On the Record: Backspace and Disparate Sensibilities
On the Record is your guide to the past, present, and future of Beijing's music scene.
Backspace
Name: Backspace
Current Lineup: Zheng Dong (Vocals/Guitar), Ahui (Guitar), Guagua (Bass), Mao Te (Drummer)
Established: 2016
Record(s): 1 full-length
Label(s): Maybe Mars
Influences: Neu!, Television, Talking Heads, Led Zeppelin
Stream: Bandcamp (Maybe Mars), Douban
Who are they: On the face of it, surf rock and post-punk should be at odds with each other. One basks in sun-drenched melodies and glistening leads while the other traffics in brooding, perforated beats with blistering bass lines. It’s the golden beaches of Los Angeles during the summer of ’66 versus the dreary back alleys of Manchester in 1979. To imagine a world in which surf rock and post-punk coexist is to imagine a world in which Brian Wilson of The Beach Boys and Joy Division’s Ian Curtis – aside from being equally visionary musicians – have anything in common. It’s an imaginative leap that’s seemingly out of reach, and yet on their 2018 debut Human Nature Architecture, Backspace sails across that chasm with proverbial flying colors.
That’s not to say you should expect Pet Sounds’ arrangements or anything as caustic as Unknown Pleasures, but you will find an aesthetic veneer that is pleasantly familiar while remaining utterly unique.
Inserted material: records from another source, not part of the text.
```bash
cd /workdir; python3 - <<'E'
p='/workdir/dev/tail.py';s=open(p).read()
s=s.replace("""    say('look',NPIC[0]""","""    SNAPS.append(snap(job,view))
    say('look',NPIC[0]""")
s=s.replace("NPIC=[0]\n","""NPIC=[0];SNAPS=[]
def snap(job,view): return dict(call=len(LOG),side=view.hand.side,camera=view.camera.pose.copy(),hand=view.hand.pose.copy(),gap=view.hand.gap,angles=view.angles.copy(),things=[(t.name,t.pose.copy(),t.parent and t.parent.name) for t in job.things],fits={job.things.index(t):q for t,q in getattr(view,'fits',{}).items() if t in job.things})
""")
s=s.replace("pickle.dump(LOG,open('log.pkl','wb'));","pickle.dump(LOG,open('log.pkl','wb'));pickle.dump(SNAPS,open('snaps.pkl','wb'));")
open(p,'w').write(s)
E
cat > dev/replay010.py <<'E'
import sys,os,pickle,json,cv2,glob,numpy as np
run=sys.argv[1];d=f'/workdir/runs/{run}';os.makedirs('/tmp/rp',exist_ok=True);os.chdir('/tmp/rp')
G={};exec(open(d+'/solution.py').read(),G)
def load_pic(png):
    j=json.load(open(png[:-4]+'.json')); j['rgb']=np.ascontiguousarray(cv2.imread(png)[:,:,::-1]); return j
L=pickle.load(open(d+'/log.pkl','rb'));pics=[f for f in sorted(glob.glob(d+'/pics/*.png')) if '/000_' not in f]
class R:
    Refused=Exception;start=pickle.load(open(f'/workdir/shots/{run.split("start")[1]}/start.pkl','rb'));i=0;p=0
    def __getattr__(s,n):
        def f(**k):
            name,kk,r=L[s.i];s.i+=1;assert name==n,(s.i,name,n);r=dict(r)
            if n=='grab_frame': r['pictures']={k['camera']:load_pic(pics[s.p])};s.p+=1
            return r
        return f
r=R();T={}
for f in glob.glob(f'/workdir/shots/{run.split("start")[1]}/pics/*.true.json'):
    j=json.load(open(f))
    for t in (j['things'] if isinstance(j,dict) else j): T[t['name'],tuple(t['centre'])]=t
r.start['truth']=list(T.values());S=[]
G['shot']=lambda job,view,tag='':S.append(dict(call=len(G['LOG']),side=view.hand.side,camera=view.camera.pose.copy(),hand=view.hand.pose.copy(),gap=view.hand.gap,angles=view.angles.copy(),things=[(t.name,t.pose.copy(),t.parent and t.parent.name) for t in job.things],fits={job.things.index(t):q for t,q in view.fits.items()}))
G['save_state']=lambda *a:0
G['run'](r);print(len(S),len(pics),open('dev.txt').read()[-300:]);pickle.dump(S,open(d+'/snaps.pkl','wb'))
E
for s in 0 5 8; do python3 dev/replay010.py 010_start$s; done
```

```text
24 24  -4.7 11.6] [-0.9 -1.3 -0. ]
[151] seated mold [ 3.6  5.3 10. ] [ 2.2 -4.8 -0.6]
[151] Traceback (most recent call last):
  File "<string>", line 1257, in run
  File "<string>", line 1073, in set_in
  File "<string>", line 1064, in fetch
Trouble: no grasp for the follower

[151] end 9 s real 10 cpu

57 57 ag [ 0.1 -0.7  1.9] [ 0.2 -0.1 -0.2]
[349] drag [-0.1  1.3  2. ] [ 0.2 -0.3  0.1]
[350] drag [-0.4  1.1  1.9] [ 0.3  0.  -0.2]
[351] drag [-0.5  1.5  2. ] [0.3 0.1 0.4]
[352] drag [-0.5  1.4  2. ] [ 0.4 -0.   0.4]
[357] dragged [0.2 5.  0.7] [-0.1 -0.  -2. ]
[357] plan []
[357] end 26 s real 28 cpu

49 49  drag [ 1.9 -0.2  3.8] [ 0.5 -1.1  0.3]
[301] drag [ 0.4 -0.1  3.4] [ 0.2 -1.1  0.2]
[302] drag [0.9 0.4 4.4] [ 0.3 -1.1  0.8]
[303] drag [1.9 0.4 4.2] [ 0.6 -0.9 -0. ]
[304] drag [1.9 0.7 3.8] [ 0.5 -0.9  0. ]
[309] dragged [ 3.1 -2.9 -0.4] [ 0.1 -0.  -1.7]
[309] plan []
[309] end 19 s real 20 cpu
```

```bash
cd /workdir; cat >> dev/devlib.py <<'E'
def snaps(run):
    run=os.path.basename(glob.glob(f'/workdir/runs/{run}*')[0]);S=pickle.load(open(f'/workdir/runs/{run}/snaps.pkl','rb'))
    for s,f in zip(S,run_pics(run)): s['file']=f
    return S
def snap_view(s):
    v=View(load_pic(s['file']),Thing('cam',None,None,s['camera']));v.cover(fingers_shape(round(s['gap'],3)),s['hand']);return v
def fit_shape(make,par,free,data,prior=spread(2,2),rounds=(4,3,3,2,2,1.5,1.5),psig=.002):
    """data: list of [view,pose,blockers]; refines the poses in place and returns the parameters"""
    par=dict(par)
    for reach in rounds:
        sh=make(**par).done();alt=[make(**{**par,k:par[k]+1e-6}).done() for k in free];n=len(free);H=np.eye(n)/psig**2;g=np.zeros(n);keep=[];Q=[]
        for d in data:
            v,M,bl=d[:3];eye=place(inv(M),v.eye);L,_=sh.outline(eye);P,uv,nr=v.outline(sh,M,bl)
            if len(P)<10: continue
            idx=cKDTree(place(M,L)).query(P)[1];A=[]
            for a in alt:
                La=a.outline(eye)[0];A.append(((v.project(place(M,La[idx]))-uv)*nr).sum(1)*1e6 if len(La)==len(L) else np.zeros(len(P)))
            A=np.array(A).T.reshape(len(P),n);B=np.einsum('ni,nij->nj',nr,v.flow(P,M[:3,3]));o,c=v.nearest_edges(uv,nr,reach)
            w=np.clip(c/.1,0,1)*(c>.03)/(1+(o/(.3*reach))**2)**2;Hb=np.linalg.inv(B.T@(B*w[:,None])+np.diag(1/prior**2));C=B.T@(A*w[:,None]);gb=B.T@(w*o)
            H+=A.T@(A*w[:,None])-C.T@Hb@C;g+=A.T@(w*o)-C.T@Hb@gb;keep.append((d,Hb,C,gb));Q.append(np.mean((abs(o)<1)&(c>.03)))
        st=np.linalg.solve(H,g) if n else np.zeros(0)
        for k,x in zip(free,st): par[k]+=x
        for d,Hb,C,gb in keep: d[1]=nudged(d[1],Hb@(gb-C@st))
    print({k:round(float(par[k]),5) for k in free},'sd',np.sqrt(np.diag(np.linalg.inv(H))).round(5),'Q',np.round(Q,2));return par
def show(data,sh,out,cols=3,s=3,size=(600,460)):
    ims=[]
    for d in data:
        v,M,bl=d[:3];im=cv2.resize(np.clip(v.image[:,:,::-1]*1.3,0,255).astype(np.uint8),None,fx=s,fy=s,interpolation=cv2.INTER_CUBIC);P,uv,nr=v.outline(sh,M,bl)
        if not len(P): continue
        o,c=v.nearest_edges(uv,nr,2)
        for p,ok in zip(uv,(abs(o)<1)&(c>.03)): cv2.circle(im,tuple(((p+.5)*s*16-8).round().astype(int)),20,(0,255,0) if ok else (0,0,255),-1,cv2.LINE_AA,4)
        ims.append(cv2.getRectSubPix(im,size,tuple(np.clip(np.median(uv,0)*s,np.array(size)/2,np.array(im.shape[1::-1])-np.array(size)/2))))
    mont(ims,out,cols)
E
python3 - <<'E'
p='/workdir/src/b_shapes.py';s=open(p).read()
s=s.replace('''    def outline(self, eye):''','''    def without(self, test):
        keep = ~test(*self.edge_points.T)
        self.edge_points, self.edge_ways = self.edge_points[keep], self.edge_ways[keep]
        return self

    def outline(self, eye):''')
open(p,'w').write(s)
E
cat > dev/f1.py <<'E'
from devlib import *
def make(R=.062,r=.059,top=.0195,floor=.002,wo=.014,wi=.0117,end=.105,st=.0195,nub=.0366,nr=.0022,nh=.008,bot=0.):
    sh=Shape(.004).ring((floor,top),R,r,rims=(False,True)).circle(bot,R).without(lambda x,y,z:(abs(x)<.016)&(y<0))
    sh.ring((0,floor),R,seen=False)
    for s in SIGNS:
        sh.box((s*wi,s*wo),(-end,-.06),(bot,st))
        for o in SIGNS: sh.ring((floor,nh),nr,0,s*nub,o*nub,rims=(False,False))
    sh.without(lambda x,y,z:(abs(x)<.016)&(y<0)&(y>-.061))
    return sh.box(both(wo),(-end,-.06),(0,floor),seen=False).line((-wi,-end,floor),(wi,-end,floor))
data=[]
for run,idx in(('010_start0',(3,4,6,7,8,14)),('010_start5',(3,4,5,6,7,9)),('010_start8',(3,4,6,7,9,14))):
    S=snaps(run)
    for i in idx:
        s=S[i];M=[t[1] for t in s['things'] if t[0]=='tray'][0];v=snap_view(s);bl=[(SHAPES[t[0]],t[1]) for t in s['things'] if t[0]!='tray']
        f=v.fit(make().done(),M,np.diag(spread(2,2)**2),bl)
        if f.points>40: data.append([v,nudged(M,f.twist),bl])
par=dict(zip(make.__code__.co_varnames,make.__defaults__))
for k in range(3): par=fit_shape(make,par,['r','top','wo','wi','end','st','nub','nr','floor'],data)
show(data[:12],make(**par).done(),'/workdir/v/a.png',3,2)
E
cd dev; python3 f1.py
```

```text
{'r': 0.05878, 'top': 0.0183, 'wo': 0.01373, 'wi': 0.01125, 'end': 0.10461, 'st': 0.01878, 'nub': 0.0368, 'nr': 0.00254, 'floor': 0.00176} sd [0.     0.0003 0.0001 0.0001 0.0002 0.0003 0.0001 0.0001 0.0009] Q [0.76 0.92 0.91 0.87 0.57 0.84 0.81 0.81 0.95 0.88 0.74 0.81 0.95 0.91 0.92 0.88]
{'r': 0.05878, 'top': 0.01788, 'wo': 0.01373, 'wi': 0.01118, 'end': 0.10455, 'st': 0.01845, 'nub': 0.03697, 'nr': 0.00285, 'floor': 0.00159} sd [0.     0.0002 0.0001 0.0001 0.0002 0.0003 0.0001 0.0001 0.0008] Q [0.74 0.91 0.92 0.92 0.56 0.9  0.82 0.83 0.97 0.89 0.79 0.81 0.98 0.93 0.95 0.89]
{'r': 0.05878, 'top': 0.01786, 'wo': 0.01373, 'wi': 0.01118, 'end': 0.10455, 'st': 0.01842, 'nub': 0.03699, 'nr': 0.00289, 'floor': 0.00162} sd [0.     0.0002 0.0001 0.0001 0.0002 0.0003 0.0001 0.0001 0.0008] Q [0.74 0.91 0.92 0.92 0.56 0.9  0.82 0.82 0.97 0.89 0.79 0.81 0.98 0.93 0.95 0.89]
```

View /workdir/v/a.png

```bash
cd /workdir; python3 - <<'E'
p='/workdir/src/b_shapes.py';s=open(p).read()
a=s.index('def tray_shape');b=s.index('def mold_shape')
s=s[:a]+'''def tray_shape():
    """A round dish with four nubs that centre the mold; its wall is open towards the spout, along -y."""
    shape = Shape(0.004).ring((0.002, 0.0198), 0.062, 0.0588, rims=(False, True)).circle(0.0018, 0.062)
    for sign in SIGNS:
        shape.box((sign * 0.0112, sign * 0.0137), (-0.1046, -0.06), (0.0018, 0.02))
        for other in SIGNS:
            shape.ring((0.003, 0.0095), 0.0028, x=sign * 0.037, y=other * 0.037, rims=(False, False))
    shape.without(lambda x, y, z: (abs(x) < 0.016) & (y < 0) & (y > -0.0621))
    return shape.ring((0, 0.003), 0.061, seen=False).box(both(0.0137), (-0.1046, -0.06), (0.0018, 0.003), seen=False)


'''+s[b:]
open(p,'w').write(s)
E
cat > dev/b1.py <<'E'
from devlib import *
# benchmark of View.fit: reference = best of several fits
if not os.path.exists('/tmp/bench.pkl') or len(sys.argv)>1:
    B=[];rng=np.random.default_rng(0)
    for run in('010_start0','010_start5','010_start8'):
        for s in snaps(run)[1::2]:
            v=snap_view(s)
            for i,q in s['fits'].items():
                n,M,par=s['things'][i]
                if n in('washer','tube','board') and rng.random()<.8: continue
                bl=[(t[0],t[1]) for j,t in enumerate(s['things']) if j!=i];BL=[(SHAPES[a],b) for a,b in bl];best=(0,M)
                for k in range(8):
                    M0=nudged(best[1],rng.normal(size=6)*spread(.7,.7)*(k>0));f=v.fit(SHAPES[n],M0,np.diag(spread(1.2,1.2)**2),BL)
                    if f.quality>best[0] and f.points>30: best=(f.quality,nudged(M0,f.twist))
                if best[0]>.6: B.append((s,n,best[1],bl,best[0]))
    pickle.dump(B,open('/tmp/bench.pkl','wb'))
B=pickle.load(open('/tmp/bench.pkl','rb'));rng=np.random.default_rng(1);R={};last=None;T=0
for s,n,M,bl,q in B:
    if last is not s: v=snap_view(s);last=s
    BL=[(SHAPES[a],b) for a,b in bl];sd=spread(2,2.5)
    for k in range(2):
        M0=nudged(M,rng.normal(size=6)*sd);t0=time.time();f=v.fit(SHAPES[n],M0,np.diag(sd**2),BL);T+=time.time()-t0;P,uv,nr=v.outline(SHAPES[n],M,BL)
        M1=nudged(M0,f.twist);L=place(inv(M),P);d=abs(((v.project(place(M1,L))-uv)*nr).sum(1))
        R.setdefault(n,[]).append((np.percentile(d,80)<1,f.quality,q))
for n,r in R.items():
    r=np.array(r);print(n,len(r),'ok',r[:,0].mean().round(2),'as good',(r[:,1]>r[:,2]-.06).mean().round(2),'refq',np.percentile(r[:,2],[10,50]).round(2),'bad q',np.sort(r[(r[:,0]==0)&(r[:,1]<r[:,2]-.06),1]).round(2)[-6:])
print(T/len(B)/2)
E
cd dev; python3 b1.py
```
The manifesto that is Human Nature Architecture is basically written within the first 57 seconds of the record, as the band outlines in a bullet-point fashion of ten-second bursts their krautrock, surf rock, post-punk, and noise rock ideologies, before vocalist Zheng Dong quite literally gives voice to the cause. What follows is a 45 minute-long double exposure, in which that sunny Southern California aesthetic is superimposed over a foggy backwater town in the UK.
Ripping through the middle of the record is “Digital Image,” a song that opens and closes with a pulsating rhythm section and sonic swells that give way to wavy riffs and a climb up the guitar neck reminiscent of The Surfaris’ iconic vocal opening on “Wipeout.” Meanwhile, “Another Body” is a slow-burning psychedelic daydream that digs its claws in over a well-paced six minutes, ultimately dragging you through a surrealist landscape, not unlike the album’s cover art. Thread throughout the entirety of the record is a scathing narrative about the pitfalls of modernity and humanity’s self-induced isolation, a population adrift in a sea of vapid technological "progress" and misplaced meaning. However, as the album’s liner notes so succinctly puts it, Human Nature Architecture “isn’t so much a cry for help as it is a rallying cry into the abyss that is our mind.”